Recuerdo cuando era pequeño e iba por las puertas pidiendo con una hucha de porcelana con forma de cabeza y que representaba a una de las tres razas: africana, asiática y un indio de las praderas americanas. Nos los daban en la escuela para pedir por la calle el día del DOMUND. Después en el colegio había verdaderas pugnas entre clases, a ver cuál era la que más dinero sacaba, marcado en unos termómetros de cartulina colocados en el zaguán que daba a la entrada del patio.
Todos los años venía un misionero a hablarnos de los niños o jóvenes de otros países, de las dificultades en la que vivían, pero siempre nos contaban que, a pesar de la lucha por salir adelante, aquellos niños siempre estaban contentos, y esto nos enardecía el corazón. Cuando la pandilla salíamos por la tarde, a recorrer las calles del pueblo, mordisqueando un trozo de pan con un duro chocolate de ronchar, nos veíamos de misioneros, en situaciones de aventuras peliculeras y con un fervor por llevar a Cristo a los demás que ya me gustaría para mí ahora.
Dos de aquellos chavales llegaron a serlo. He visto partir a chicos y chicas jóvenes a la aventura del amor de Dios con la mochila al hombro, con lo imprescindible, pues llevaban el corazón a rebosar. Ahora les veo pasar por mi mente y me los imagino en el barro de la necesidad hasta la cintura. Cuando hablo con ellos, la hermana que me cuenta la última historia de la pandemia en su comunidad, el cura que me informa de todas sus andaduras pastorales y sociales, la religiosa que necesita un puñado de euros para sacar a una familia de una necesidad límite, jóvenes que se toman un año, después de terminar la carrera, para echar una mano (muchos se quedan para siempre)… me impresionan sus diálogos de vida y descubro, que a pesar de las muchas dificultades por las que pasan, mantienen siempre la sonrisa en su rostro y la esperanza en sus palabras.

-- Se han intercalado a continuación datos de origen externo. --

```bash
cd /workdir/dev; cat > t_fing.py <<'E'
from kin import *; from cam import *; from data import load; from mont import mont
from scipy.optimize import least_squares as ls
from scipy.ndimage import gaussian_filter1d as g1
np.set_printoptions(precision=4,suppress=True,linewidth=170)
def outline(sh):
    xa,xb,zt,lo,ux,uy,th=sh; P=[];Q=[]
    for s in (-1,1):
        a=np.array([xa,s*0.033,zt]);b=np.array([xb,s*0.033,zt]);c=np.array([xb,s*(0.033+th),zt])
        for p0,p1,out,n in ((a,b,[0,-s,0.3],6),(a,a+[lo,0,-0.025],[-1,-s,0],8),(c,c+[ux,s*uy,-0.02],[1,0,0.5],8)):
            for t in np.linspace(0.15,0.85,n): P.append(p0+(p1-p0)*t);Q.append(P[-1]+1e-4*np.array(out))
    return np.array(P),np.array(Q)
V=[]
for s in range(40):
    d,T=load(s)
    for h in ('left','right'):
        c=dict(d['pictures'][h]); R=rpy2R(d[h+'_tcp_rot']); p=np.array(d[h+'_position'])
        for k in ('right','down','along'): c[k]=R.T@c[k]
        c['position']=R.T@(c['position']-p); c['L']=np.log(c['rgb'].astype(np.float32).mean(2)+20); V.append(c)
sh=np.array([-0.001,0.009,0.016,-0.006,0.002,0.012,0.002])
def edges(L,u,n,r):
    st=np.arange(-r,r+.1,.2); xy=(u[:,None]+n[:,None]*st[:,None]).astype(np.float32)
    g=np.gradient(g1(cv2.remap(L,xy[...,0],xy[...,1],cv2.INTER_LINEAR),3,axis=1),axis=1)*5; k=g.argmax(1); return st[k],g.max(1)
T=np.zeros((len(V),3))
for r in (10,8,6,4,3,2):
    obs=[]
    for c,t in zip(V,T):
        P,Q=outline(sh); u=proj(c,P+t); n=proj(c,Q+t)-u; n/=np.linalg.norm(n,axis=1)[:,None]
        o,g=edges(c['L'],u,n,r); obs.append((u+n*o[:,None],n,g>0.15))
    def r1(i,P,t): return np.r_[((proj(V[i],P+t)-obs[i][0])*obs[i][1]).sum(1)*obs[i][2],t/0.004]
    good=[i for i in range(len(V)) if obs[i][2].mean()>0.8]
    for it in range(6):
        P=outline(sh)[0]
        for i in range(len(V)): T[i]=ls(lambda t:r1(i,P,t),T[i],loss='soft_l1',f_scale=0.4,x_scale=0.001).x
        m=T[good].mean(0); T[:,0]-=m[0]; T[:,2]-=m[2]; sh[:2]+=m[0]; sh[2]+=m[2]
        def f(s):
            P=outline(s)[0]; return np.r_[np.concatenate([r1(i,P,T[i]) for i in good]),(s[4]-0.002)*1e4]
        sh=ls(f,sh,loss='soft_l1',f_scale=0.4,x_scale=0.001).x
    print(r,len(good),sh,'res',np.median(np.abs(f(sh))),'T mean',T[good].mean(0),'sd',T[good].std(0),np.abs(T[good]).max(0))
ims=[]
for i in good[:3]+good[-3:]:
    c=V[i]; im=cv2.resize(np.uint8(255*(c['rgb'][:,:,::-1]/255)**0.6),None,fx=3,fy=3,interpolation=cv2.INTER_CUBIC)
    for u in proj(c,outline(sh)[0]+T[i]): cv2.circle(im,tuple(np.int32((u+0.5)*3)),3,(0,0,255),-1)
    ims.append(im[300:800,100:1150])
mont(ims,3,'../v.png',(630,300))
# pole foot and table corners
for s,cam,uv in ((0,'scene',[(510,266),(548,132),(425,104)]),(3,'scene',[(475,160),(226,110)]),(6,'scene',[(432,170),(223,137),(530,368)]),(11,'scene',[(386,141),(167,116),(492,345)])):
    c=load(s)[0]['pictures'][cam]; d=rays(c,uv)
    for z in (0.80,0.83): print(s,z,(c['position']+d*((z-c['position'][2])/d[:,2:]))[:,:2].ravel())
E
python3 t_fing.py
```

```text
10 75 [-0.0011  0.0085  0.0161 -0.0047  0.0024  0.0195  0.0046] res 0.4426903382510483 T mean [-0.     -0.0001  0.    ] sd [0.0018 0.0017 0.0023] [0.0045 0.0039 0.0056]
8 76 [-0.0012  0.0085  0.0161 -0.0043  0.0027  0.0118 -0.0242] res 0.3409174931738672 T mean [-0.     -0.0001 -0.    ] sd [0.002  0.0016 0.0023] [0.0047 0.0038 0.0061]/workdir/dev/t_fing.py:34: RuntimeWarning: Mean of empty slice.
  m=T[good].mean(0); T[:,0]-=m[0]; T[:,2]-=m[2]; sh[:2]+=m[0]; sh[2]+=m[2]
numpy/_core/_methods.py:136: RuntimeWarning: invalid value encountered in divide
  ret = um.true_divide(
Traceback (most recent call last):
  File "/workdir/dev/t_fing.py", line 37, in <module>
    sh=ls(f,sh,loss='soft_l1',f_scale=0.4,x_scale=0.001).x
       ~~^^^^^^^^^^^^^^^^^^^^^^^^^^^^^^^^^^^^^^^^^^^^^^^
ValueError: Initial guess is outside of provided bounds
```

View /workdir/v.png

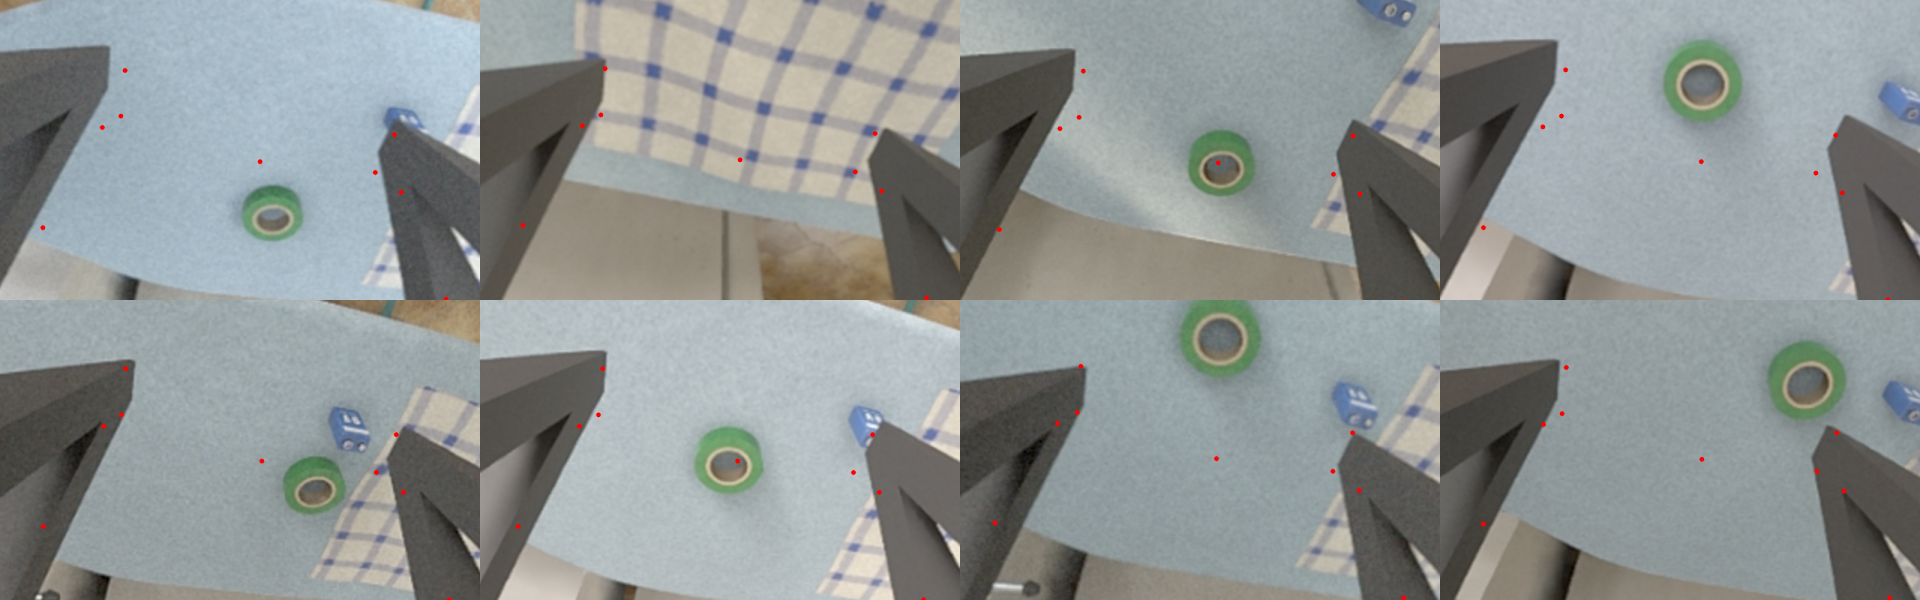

Son vidas duras, pero son vidas evangélicas. La premura de llevar a Cristo a los demás, la necesidad de conformar sus comunidades con las apostólicas de los primeros siglos de la Iglesia, la salvación realizada en todas las dimensiones de la persona, la libertad como exigencia y camino, son metas que van trabajando al ritmo del evangelio y de la fraternidad de los creyentes. Todas las personas que están en la misión, que marcharon en silencio, buscando unos cielos nuevos y una tierra nueva, nos ayudan a nosotros, a los que nos quedamos en casa, a ser también misioneros. Gracias.